Restaurant tips in large American cities have been on the rise since the onset of the COVID-19 pandemic, but new evidence suggests that Americans are experiencing tipping fatigue. The tipping boom is likely coming to an end in Chicago restaurants, after the city government passed a new ordinance in October to gradually phase out tipped wages, said Michigan State University Hospitality Professor Michael McCall.

A 2022 survey by the point-of-sale company Toast found that 48 percent of the orders it tracked nationally included tips, up from just over 36 percent in mid-2020. The average Chicagoan’s restaurant tip was 19.3 percent, tied for the fifth-highest rate in the country.

Gratuity screens popularized during the pandemic have contributed to the increase in tipping revenue, McCall said.

“Having those screens in front of people does put additional pressure on them,” he said. “When you have a screen in front of you and it starts at 20%, I wasn’t going to even give you a tip, now I gotta start at 20?”

That said, Illinois residents as a whole leave the smallest average tips in the country, averaging 14.2 percent, well below the national average of 18 percent, according to a 2023 survey by USA Today.

Some restaurant owners have added automatic service charges to the bill–with mixed results.

“Whether they’re paying a 20 percent gratuity or a 20 percent service charge, exactly the same amount is charged to their credit card,” said TJ Callahan, restaurant owner and founding member of Farmheads Hospitality Group. “But for the guests, psychologically, it was wildly different for whatever reason.”

Callahan added a 20 percent service charge at Thomas & Dutch, his Evanston location, when it opened in April.
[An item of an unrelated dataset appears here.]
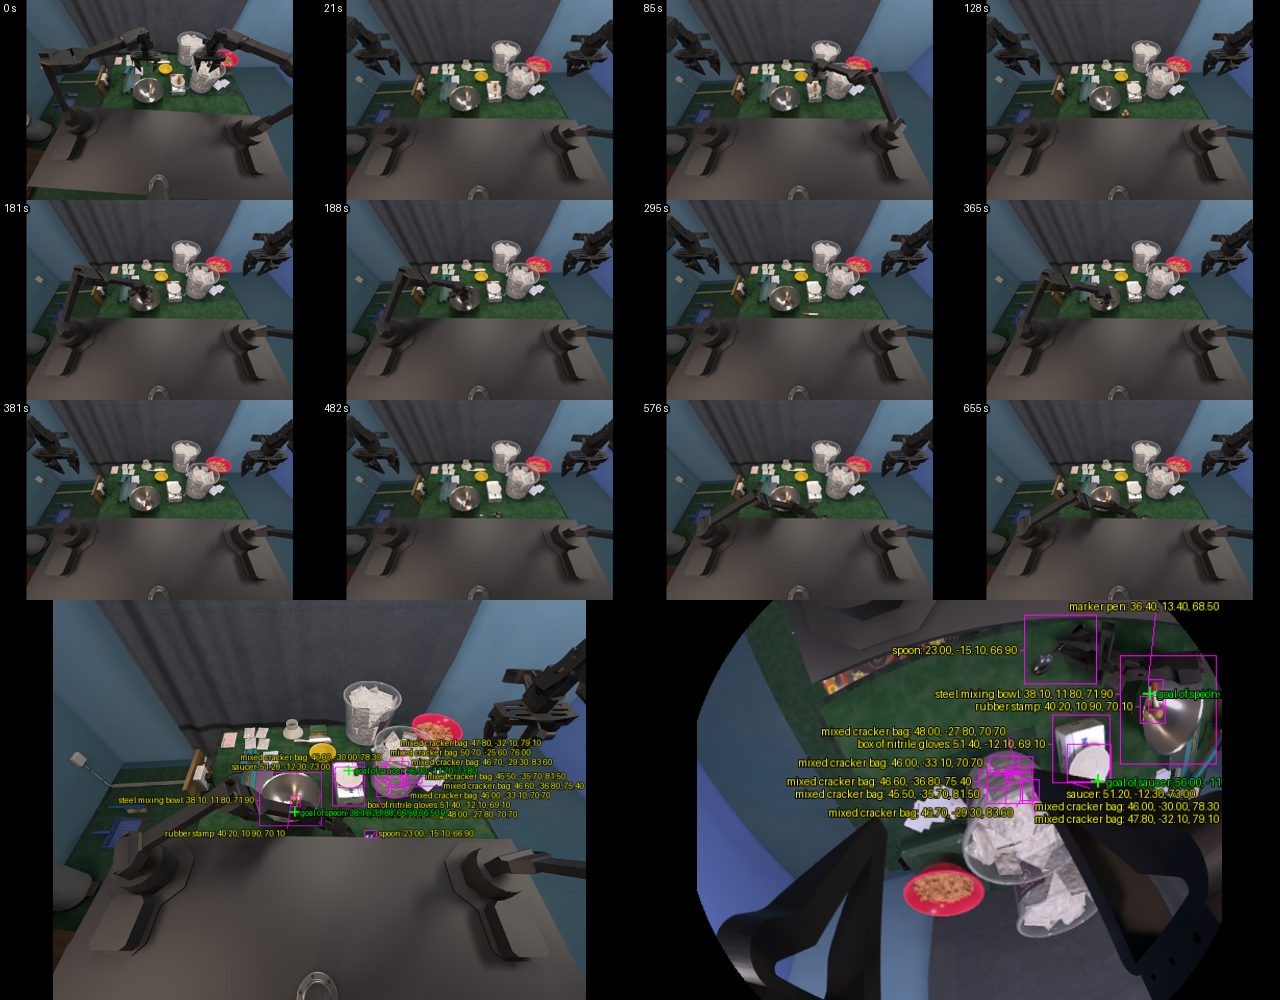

The restaurant shuttered six months later in October and the service charge played a large role in its failure, Callahan told The Chicago Reporter.

Paulie Gee’s, a casual pizza restaurant in Wicker Park, has added a 15% service charge to its bills since 2022. Customers still have the option to tip but are not expected to, said manager Tony Dezutter.

The charge has ensured that Paulie Gee’s workers earn a livable wage instead of having to rely on tips, said employee Miguel Hugetz.

“Because the wages are so good here, I intend to stay as long as I am living in Chicago,” he said. “It’s good for retention, and I also think it’s good for output and productivity. I want to be productive here because I know I’m getting paid a good amount.”

The Aon Center’s Starbucks location pays employees a base salary above the minimum wage but has a touchscreen in case customers want to leave a tip, said barista Aaron Allen.

Allen, who was formerly a waiter at Anto Pizza and Pasta in Rogers Park, said that service charges should be reserved for sit-down restaurants that host large groups of people.

“I feel better about myself when someone tips me willingly because that means I exceeded their expectations,” he said.

The tipping culture in American cities like Chicago is uncommon across the rest of the world, said Jean Kim, a psychiatrist and contributor to Psychology Today, an online publication focusing on human behavior. Many European countries pay their workers a living wage before tips, while tips are often outright refused in Japan, said Kim.

Chicago’s One Fair Wage ordinance will end subminimum wages by 2028, meaning that workers will be guaranteed at least $15.80 per hour. Before the ordinance, many workers depended on tips from customers to earn a minimum wage.